Блум настаивает на необходимости светского прочтения Данте: «Появление второй „Комедии“ возможно не более, нежели создание трагедии, равной творениям Шекспира. Каноническое величие Данте в конечном счете не имеет ничего общего ни со Святым Августином, ни с истинами, если они истины, христианской религии. В нынешние скверные времена мы более всего нуждаемся в обновленном ощущении индивидуальности и автономности литературного творчества. Данте, как и Шекспир, — мощнейший источник такого обновления, который оградит нас от воспевающих теологические аллегории сирен». Если сопоставление «латыни и схоластической философии» и «аллегории теологов» с «теократией» возможно, то искомое доказано. Данте и Шекспир — в известном смысле «два тела короля», одно из которых «священно», а другое воплощает в себе «человеческое».

Сопоставляя и противопоставляя труды Блума и Канторовича, можно обнаружить в их постулатах некий род хиазма — в связи с Данте, представляющим священный канон (по Блуму) и «антропоцентричную власть» (по Канторовичу). В то же время Шекспир «Ричарда II» (у Канторовича) исчерпывает все проявления божественного в короле (полагаемые теологией, законом, людьми и т. п.), тогда как блумовский Шекспир — в некотором роде Шекспир Фальстафа, предстающий в «Генриаде» совсем в ином ракурсе: он воплощает человеческое и, похоже, навсегда прощается с освящаемыми телами.

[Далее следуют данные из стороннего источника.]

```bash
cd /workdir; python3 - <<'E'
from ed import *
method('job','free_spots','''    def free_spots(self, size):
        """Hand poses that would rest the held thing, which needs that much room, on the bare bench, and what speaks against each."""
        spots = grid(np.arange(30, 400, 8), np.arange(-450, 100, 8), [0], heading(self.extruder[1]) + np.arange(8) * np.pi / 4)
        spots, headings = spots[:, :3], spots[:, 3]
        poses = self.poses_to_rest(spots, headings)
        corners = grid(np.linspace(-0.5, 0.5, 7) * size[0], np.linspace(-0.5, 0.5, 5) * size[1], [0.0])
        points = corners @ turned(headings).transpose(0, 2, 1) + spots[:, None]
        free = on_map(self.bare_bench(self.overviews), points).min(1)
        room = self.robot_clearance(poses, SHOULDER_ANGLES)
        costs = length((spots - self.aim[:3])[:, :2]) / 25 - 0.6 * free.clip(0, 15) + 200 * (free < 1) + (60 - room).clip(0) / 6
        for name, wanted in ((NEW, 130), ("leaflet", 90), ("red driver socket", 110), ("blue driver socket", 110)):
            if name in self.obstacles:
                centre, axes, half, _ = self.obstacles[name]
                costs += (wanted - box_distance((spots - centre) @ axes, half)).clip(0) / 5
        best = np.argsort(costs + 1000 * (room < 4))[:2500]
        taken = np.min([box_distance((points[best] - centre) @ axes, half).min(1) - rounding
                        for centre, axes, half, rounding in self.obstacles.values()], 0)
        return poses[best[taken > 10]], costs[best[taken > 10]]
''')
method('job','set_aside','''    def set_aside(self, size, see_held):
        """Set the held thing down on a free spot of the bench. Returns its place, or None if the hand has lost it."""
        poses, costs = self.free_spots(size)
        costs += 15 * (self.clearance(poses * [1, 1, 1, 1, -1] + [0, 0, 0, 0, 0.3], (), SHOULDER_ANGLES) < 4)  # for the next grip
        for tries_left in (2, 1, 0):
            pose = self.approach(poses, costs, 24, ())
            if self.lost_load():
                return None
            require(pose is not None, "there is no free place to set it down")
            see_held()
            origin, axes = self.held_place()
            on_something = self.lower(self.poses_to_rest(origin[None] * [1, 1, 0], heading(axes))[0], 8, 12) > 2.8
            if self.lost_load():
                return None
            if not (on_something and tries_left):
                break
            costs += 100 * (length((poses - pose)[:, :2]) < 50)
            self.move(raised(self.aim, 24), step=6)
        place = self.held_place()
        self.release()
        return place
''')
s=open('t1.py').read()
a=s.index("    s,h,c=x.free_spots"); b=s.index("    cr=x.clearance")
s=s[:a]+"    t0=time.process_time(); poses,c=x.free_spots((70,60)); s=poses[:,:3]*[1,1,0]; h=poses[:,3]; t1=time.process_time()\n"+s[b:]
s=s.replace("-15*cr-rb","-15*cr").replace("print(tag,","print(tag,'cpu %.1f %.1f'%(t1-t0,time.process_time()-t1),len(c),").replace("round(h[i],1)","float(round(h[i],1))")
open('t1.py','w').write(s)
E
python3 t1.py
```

Разыскания, предпринятые Канторовичем, также существенны для моих рассуждений. Литературная конфигурация и/или троп, востребованный реальными политическими дискуссиями в Англии Тюдоров, имплицитно утверждает наличие двух тел произведения (дантовского и шекспировского), исходя из их «силы» (блумовское определение для «заслуженно» канонических писателей). Оба текста разрабатывают разные версии «двух тел короля»: Шекспир, творивший позднее, «ответственен» за хронологически первую версию «Божественного в короле», хотя пьеса повествует о короле, который правил 6о лет спустя после кончины Данте. Более «ранний» Данте обосновывает «антропоцентричность царствования». Многочисленные хиазмы, порождаемые сопоставлением Блума-Канторовича, могут быть умножены привлечением к каноническому критическому разбору автора, которое, казалось бы, не имеет к канону ни малейшего отношение и был бы оскорблен, узнав о подобных сближениях: это Фуко, ставший за два прошедших со дня его смерти десятилетия неотделимым от самой сути «канонической антиканоничности».